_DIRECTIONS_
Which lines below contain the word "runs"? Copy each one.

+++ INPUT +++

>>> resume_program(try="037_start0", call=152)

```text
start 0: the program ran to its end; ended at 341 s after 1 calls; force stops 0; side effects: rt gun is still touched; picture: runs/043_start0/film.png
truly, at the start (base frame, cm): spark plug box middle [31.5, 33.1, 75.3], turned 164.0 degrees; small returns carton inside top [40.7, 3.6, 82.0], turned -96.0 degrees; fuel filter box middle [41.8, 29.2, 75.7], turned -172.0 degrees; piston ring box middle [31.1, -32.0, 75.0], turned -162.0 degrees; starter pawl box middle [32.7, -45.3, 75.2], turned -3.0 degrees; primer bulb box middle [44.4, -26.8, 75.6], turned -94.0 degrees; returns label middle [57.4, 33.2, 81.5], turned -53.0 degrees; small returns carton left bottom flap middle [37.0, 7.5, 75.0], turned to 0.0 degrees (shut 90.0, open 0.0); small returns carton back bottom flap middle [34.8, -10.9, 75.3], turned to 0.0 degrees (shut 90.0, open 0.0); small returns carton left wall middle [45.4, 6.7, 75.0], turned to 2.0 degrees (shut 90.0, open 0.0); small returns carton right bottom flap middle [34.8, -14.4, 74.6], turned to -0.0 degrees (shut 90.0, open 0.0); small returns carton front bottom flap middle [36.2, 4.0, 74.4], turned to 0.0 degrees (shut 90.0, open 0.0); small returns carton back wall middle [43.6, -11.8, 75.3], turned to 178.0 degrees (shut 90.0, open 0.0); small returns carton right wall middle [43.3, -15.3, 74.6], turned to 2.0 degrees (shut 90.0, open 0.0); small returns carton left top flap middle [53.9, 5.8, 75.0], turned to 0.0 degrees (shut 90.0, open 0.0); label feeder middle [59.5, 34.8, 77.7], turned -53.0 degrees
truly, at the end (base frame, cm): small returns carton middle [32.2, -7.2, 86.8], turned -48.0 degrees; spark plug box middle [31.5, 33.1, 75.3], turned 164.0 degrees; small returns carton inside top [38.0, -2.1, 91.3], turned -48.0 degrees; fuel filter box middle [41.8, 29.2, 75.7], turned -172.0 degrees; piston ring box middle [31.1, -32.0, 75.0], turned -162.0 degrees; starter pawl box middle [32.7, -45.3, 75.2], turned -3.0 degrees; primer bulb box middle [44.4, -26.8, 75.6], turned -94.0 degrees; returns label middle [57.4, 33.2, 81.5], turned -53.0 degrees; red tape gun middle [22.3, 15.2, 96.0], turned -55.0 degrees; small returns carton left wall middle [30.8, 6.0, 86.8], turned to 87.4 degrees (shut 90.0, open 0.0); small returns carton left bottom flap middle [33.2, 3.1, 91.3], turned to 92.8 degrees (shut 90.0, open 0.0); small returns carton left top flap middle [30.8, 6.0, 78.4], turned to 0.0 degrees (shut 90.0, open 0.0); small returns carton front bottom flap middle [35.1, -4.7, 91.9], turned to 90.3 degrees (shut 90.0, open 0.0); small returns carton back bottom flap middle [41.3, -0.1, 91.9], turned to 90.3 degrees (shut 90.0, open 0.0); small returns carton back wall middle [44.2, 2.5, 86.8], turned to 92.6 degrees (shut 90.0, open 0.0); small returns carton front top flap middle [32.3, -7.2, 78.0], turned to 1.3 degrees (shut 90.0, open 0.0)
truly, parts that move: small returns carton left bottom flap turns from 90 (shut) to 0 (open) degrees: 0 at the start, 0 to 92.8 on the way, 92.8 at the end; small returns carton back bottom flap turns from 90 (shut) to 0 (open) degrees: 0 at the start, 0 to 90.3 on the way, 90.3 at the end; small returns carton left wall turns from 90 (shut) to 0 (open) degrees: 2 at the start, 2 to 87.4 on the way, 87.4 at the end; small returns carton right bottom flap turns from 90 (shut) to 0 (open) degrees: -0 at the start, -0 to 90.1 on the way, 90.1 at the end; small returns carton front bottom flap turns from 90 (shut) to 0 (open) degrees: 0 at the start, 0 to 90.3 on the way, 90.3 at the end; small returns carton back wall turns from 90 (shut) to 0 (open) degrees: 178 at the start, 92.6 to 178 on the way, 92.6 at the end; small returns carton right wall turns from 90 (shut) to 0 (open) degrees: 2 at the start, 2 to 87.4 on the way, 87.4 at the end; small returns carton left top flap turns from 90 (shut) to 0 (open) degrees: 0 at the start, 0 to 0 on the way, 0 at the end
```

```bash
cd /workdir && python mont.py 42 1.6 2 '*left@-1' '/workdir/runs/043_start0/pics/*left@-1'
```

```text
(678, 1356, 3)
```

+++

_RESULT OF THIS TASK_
start 0: the program ran to its end; ended at 341 s after 1 calls; force stops 0; side effects: rt gun is still touched; picture: runs/043_start0/film.png
cd /workdir && python mont.py 42 1.6 2 '*left@-1' '/workdir/runs/043_start0/pics/*left@-1'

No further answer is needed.